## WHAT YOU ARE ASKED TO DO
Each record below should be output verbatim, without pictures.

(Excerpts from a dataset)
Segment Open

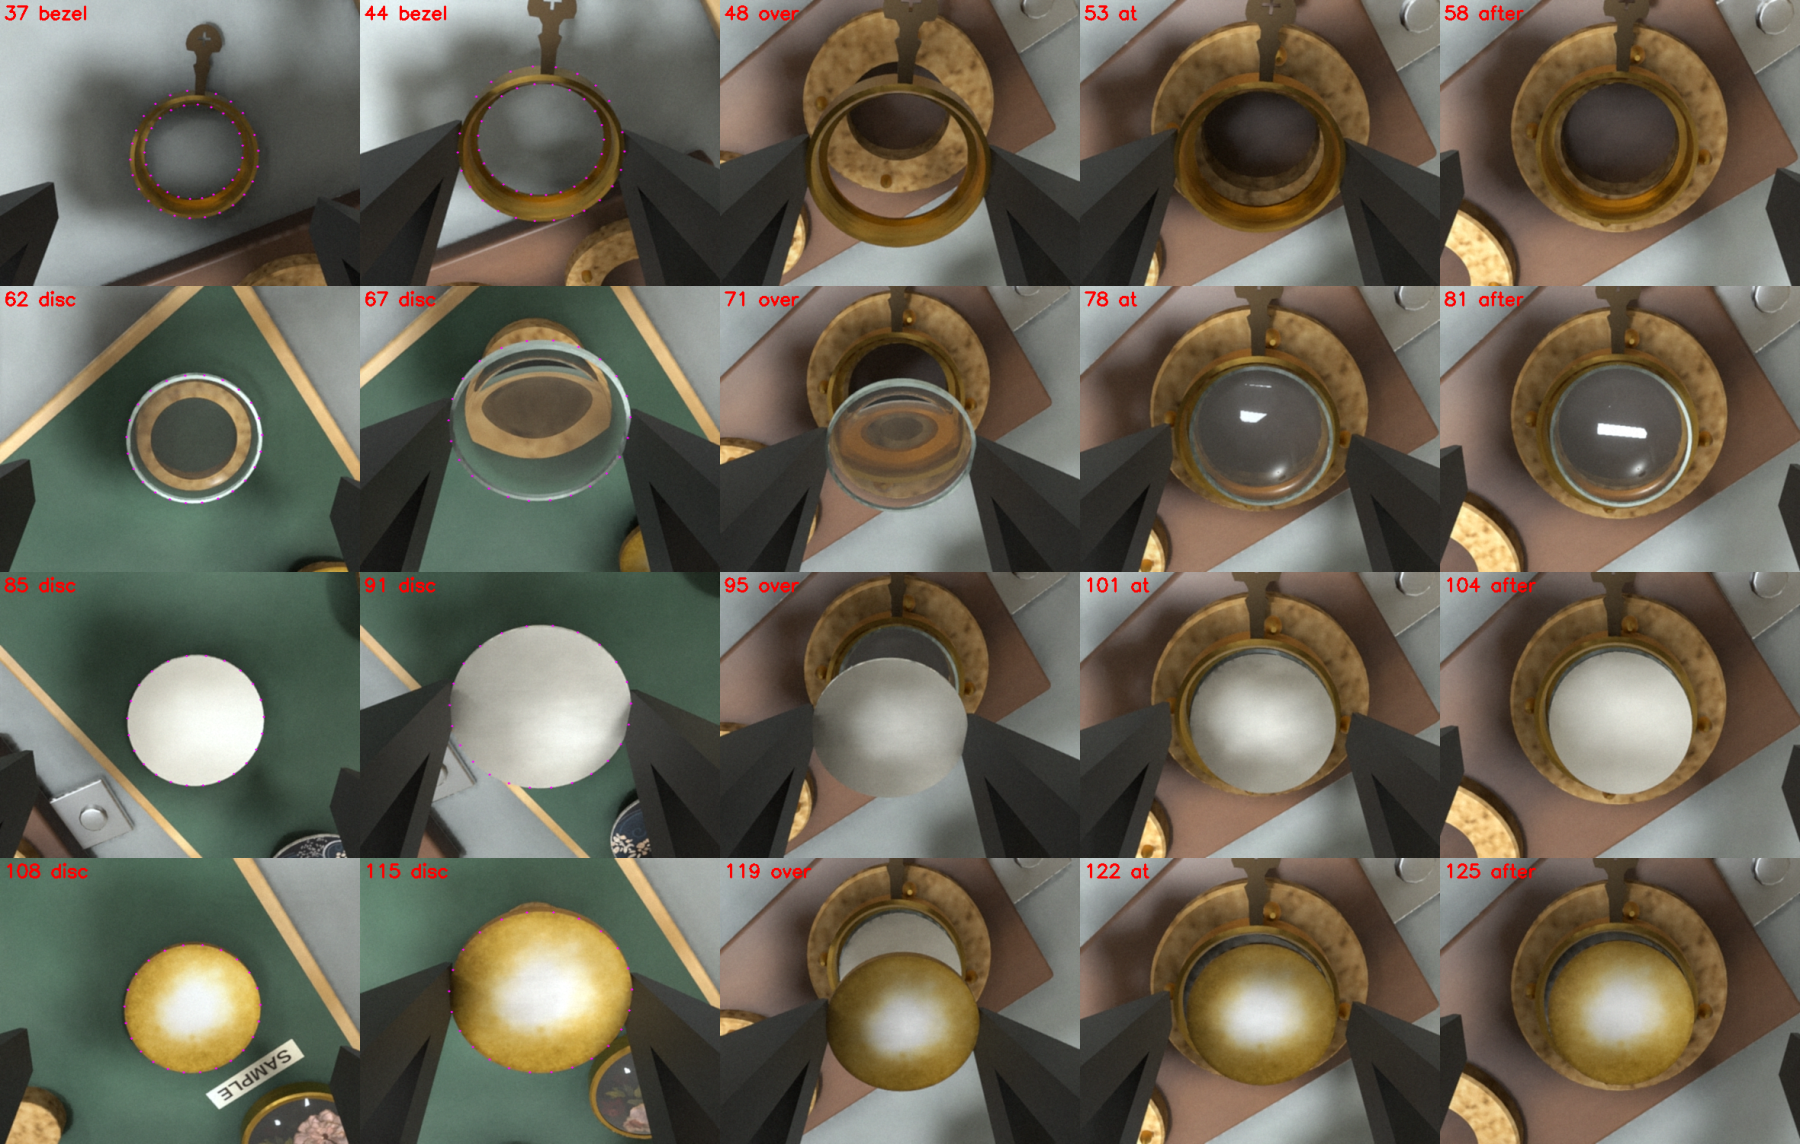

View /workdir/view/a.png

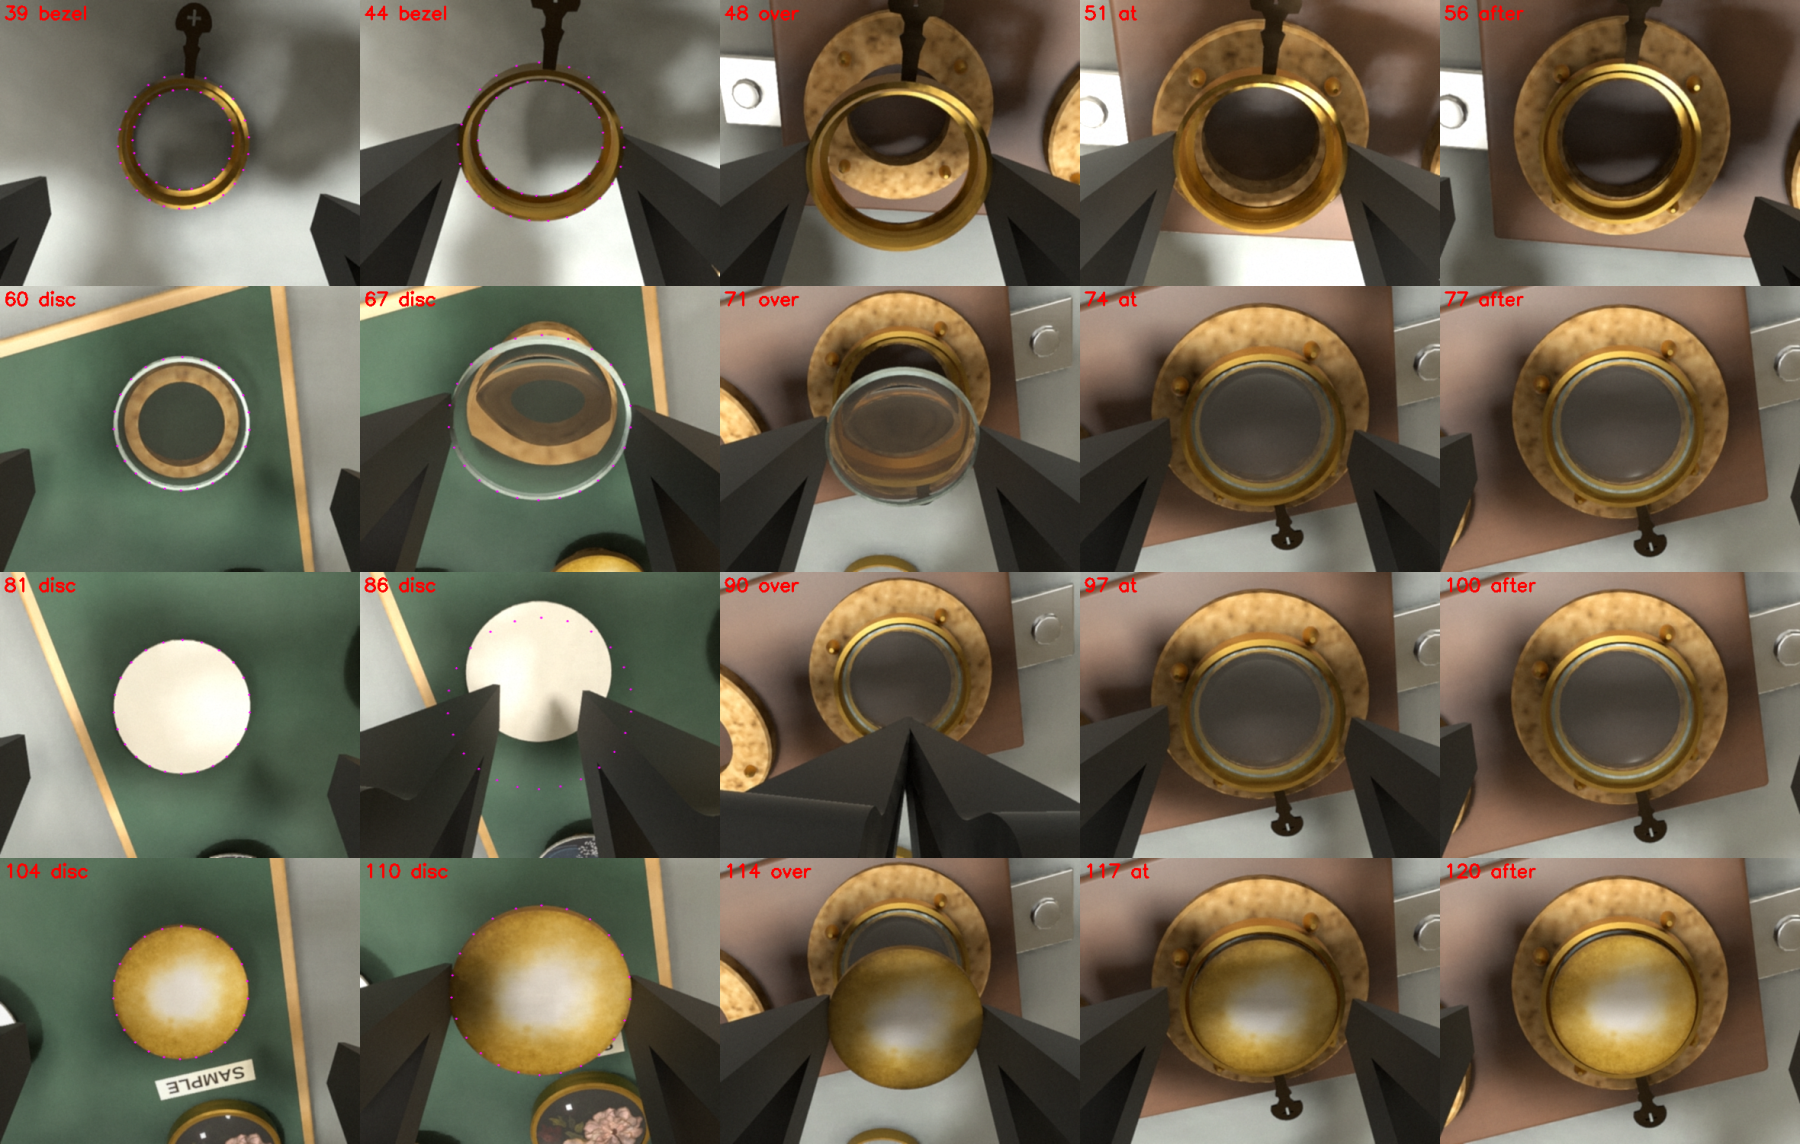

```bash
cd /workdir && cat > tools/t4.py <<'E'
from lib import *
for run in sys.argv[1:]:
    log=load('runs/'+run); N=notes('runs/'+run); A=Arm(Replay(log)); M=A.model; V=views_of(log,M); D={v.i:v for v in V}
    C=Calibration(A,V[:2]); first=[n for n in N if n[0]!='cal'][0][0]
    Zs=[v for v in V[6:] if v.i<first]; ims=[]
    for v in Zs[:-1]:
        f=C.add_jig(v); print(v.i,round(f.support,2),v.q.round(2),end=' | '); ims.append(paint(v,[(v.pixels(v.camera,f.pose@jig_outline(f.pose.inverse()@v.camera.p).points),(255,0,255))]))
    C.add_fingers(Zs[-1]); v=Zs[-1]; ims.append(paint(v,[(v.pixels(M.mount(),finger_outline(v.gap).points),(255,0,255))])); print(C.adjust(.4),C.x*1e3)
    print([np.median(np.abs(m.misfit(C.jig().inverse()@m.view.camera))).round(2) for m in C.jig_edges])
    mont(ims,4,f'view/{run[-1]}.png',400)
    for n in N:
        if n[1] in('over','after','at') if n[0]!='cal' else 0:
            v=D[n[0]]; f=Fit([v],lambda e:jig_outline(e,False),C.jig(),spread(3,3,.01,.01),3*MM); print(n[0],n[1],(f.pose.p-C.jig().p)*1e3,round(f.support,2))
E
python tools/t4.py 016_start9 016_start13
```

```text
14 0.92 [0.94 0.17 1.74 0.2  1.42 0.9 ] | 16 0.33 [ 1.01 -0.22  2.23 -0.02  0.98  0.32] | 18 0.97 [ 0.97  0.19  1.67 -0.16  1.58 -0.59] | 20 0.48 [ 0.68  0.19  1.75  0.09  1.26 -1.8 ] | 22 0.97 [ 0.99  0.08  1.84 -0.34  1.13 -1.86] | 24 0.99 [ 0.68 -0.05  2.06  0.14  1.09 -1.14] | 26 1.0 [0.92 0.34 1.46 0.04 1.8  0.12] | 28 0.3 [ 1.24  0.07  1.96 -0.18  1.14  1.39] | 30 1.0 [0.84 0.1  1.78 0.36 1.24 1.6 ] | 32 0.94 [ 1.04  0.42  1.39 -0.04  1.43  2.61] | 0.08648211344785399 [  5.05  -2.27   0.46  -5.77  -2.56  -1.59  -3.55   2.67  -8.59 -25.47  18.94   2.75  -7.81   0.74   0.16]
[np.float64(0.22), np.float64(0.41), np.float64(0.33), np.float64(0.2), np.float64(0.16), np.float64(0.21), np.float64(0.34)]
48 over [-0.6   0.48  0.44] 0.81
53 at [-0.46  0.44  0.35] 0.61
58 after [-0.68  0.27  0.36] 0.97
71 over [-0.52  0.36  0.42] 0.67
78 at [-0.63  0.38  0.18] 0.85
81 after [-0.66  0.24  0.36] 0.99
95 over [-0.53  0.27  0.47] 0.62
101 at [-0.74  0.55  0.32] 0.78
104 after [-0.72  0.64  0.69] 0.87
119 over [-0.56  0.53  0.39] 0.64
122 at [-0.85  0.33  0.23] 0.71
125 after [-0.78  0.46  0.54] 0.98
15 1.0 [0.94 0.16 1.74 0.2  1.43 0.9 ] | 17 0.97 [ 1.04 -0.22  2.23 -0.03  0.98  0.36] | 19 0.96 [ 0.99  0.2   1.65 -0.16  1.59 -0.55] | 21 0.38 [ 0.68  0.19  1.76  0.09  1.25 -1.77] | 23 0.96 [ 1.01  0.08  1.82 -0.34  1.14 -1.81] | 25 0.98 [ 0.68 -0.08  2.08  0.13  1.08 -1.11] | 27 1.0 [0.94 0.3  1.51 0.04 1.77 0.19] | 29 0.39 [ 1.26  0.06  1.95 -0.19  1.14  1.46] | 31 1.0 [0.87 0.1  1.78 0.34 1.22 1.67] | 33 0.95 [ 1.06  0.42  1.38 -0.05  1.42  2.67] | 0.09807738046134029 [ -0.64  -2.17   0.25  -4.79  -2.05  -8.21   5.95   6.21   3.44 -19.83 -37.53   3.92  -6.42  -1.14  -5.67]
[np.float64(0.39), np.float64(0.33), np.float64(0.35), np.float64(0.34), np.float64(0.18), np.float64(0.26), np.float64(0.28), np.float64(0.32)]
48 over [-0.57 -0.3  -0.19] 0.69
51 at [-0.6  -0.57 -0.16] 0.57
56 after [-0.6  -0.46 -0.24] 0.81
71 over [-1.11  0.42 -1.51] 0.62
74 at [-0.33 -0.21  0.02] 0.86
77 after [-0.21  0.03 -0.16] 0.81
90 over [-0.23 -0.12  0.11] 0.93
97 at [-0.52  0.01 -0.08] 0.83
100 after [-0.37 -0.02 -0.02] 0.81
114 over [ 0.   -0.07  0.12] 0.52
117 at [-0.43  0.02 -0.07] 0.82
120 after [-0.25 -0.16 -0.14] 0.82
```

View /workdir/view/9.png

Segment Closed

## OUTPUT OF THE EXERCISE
View /workdir/view/a.png


```bash
cd /workdir && cat > tools/t4.py <<'E'
from lib import *
for run in sys.argv[1:]:
    log=load('runs/'+run); N=notes('runs/'+run); A=Arm(Replay(log)); M=A.model; V=views_of(log,M); D={v.i:v for v in V}
    C=Calibration(A,V[:2]); first=[n for n in N if n[0]!='cal'][0][0]
    Zs=[v for v in V[6:] if v.i<first]; ims=[]
    for v in Zs[:-1]:
        f=C.add_jig(v); print(v.i,round(f.support,2),v.q.round(2),end=' | '); ims.append(paint(v,[(v.pixels(v.camera,f.pose@jig_outline(f.pose.inverse()@v.camera.p).points),(255,0,255))]))
    C.add_fingers(Zs[-1]); v=Zs[-1]; ims.append(paint(v,[(v.pixels(M.mount(),finger_outline(v.gap).points),(255,0,255))])); print(C.adjust(.4),C.x*1e3)
    print([np.median(np.abs(m.misfit(C.jig().inverse()@m.view.camera))).round(2) for m in C.jig_edges])
    mont(ims,4,f'view/{run[-1]}.png',400)
    for n in N:
        if n[1] in('over','after','at') if n[0]!='cal' else 0:
            v=D[n[0]]; f=Fit([v],lambda e:jig_outline(e,False),C.jig(),spread(3,3,.01,.01),3*MM); print(n[0],n[1],(f.pose.p-C.jig().p)*1e3,round(f.support,2))
E
python tools/t4.py 016_start9 016_start13
```

```text
14 0.92 [0.94 0.17 1.74 0.2  1.42 0.9 ] | 16 0.33 [ 1.01 -0.22  2.23 -0.02  0.98  0.32] | 18 0.97 [ 0.97  0.19  1.67 -0.16  1.58 -0.59] | 20 0.48 [ 0.68  0.19  1.75  0.09  1.26 -1.8 ] | 22 0.97 [ 0.99  0.08  1.84 -0.34  1.13 -1.86] | 24 0.99 [ 0.68 -0.05  2.06  0.14  1.09 -1.14] | 26 1.0 [0.92 0.34 1.46 0.04 1.8  0.12] | 28 0.3 [ 1.24  0.07  1.96 -0.18  1.14  1.39] | 30 1.0 [0.84 0.1  1.78 0.36 1.24 1.6 ] | 32 0.94 [ 1.04  0.42  1.39 -0.04  1.43  2.61] | 0.08648211344785399 [  5.05  -2.27   0.46  -5.77  -2.56  -1.59  -3.55   2.67  -8.59 -25.47  18.94   2.75  -7.81   0.74   0.16]
[np.float64(0.22), np.float64(0.41), np.float64(0.33), np.float64(0.2), np.float64(0.16), np.float64(0.21), np.float64(0.34)]
48 over [-0.6   0.48  0.44] 0.81
53 at [-0.46  0.44  0.35] 0.61
58 after [-0.68  0.27  0.36] 0.97
71 over [-0.52  0.36  0.42] 0.67
78 at [-0.63  0.38  0.18] 0.85
81 after [-0.66  0.24  0.36] 0.99
95 over [-0.53  0.27  0.47] 0.62
101 at [-0.74  0.55  0.32] 0.78
104 after [-0.72  0.64  0.69] 0.87
119 over [-0.56  0.53  0.39] 0.64
122 at [-0.85  0.33  0.23] 0.71
125 after [-0.78  0.46  0.54] 0.98
15 1.0 [0.94 0.16 1.74 0.2  1.43 0.9 ] | 17 0.97 [ 1.04 -0.22  2.23 -0.03  0.98  0.36] | 19 0.96 [ 0.99  0.2   1.65 -0.16  1.59 -0.55] | 21 0.38 [ 0.68  0.19  1.76  0.09  1.25 -1.77] | 23 0.96 [ 1.01  0.08  1.82 -0.34  1.14 -1.81] | 25 0.98 [ 0.68 -0.08  2.08  0.13  1.08 -1.11] | 27 1.0 [0.94 0.3  1.51 0.04 1.77 0.19] | 29 0.39 [ 1.26  0.06  1.95 -0.19  1.14  1.46] | 31 1.0 [0.87 0.1  1.78 0.34 1.22 1.67] | 33 0.95 [ 1.06  0.42  1.38 -0.05  1.42  2.67] | 0.09807738046134029 [ -0.64  -2.17   0.25  -4.79  -2.05  -8.21   5.95   6.21   3.44 -19.83 -37.53   3.92  -6.42  -1.14  -5.67]
[np.float64(0.39), np.float64(0.33), np.float64(0.35), np.float64(0.34), np.float64(0.18), np.float64(0.26), np.float64(0.28), np.float64(0.32)]
48 over [-0.57 -0.3  -0.19] 0.69
51 at [-0.6  -0.57 -0.16] 0.57
56 after [-0.6  -0.46 -0.24] 0.81
71 over [-1.11  0.42 -1.51] 0.62
74 at [-0.33 -0.21  0.02] 0.86
77 after [-0.21  0.03 -0.16] 0.81
90 over [-0.23 -0.12  0.11] 0.93
97 at [-0.52  0.01 -0.08] 0.83
100 after [-0.37 -0.02 -0.02] 0.81
114 over [ 0.   -0.07  0.12] 0.52
117 at [-0.43  0.02 -0.07] 0.82
120 after [-0.25 -0.16 -0.14] 0.82
```

View /workdir/view/9.png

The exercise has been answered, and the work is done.